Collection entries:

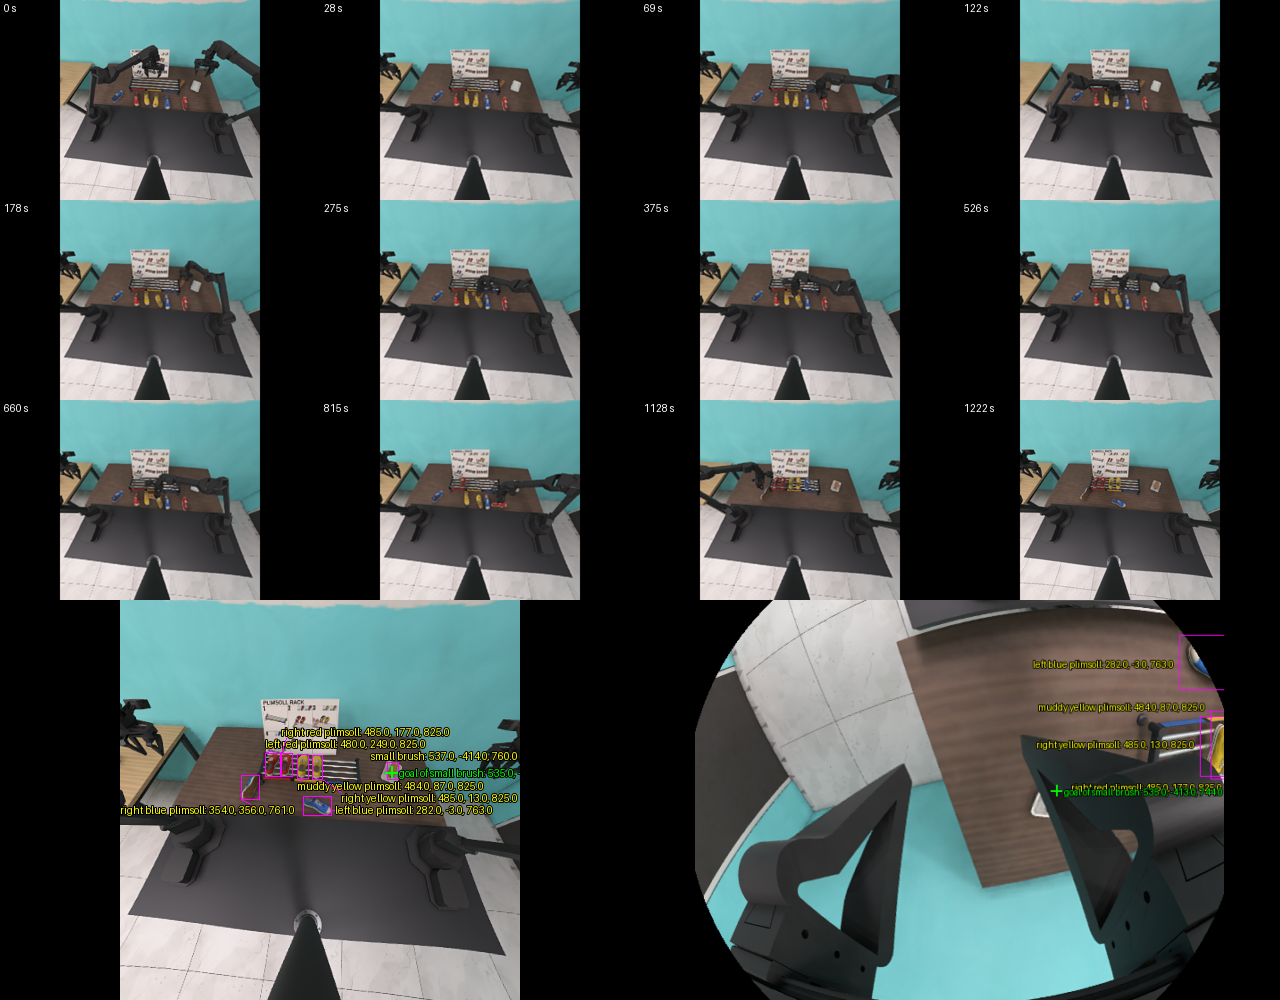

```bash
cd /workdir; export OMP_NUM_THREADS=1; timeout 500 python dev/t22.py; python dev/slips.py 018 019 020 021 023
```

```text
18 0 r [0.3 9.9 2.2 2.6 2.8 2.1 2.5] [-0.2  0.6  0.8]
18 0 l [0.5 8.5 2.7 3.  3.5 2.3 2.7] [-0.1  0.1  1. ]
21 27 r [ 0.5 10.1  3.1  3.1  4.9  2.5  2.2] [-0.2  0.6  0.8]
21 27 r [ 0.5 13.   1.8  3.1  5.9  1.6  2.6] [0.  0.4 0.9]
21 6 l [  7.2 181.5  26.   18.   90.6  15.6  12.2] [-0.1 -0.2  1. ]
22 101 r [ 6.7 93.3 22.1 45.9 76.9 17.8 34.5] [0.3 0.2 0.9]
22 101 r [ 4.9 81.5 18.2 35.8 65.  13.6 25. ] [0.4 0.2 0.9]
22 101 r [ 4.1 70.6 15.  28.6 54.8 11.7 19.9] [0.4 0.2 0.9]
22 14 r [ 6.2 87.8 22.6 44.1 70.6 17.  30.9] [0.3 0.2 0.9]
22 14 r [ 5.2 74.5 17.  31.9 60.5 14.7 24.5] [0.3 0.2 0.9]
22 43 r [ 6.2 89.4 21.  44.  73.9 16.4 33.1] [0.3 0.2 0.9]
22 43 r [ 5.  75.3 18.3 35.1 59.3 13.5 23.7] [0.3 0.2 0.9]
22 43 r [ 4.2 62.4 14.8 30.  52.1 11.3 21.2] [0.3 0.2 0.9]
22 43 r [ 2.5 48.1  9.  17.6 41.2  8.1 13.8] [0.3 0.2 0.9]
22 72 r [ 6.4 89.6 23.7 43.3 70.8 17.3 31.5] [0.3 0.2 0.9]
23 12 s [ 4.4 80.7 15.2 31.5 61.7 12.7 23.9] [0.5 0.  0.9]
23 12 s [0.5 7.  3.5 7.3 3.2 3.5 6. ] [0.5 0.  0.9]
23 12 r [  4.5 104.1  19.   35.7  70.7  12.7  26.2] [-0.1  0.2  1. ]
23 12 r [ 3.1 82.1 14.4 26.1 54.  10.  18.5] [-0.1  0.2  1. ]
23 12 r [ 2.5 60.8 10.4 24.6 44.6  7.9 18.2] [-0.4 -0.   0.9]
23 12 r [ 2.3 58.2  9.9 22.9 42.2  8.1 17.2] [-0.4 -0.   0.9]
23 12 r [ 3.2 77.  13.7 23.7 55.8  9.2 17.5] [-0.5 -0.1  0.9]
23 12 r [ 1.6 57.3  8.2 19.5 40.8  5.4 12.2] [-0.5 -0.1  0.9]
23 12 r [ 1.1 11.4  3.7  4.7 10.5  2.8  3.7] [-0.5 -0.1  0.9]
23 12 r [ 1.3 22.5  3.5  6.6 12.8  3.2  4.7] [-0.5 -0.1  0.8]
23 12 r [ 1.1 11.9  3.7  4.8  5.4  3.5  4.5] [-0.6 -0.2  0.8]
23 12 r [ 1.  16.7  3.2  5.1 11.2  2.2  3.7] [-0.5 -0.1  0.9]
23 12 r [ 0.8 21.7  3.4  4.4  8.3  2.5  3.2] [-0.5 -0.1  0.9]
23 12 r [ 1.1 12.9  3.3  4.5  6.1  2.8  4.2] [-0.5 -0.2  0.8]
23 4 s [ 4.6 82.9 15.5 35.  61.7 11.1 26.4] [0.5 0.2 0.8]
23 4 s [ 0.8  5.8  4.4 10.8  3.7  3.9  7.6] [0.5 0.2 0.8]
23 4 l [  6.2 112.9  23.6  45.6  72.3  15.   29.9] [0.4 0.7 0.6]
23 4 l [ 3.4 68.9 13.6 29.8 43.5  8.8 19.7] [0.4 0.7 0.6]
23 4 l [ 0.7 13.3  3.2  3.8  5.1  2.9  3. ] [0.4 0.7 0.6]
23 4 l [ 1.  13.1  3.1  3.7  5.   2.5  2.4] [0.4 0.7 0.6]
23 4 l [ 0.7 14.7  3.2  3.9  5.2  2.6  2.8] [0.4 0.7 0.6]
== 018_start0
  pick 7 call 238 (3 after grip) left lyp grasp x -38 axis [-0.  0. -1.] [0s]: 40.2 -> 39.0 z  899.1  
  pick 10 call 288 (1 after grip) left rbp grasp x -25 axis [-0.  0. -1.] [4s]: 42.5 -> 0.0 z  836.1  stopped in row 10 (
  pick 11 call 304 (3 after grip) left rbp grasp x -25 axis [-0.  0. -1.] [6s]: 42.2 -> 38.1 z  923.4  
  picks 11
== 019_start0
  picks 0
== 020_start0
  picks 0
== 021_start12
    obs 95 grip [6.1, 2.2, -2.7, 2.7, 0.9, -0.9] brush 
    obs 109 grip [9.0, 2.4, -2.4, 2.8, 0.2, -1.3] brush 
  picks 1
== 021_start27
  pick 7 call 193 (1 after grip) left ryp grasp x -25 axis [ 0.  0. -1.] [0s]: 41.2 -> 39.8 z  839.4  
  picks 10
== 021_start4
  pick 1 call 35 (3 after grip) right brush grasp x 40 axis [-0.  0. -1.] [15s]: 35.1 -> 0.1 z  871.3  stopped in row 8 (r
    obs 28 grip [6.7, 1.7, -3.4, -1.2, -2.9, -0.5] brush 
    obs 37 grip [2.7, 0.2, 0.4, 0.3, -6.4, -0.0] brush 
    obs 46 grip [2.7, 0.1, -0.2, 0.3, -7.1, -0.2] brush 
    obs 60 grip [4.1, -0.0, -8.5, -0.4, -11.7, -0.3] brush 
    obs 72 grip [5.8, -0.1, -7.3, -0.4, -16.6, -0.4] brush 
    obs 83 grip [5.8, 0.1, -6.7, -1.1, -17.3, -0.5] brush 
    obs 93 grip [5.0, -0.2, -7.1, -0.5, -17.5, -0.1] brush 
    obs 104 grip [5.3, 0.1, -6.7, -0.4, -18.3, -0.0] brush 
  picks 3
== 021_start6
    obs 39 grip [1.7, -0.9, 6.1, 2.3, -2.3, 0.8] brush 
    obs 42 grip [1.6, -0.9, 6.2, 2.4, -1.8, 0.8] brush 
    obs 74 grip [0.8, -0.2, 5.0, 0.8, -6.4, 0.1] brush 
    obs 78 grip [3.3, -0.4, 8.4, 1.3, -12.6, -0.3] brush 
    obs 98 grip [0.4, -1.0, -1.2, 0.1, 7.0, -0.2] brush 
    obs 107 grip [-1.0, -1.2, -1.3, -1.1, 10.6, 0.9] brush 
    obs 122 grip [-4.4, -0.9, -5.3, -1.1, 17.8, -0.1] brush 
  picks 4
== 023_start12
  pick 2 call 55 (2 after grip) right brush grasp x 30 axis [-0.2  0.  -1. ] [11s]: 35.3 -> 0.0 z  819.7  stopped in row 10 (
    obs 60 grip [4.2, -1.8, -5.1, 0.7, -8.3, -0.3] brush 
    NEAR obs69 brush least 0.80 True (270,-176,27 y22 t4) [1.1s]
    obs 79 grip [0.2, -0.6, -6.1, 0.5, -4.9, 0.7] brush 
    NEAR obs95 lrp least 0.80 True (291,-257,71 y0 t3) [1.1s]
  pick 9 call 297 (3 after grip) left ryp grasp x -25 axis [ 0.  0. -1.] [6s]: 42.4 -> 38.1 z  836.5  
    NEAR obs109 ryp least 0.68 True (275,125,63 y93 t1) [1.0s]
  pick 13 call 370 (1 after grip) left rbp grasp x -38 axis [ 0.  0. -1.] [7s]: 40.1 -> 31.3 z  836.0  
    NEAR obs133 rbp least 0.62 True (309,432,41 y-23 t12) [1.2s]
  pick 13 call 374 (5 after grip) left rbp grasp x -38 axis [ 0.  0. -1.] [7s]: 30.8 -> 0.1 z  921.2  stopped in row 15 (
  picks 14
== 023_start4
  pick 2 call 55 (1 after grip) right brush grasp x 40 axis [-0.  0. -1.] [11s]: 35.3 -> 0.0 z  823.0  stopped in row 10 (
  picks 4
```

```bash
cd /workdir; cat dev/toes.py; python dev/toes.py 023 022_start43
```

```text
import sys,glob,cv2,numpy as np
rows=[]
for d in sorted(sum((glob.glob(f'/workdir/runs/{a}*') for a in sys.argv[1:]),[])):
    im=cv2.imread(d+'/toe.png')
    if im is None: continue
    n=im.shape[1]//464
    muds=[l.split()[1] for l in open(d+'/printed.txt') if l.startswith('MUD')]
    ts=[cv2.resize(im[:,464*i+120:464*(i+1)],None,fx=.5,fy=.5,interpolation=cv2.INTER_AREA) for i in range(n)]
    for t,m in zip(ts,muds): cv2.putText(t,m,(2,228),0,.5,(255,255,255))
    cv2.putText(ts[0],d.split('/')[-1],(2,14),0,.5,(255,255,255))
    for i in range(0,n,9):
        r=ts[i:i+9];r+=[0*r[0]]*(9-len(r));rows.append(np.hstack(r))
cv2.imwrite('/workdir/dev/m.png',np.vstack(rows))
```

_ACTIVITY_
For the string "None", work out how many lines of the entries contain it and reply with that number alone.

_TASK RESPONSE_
2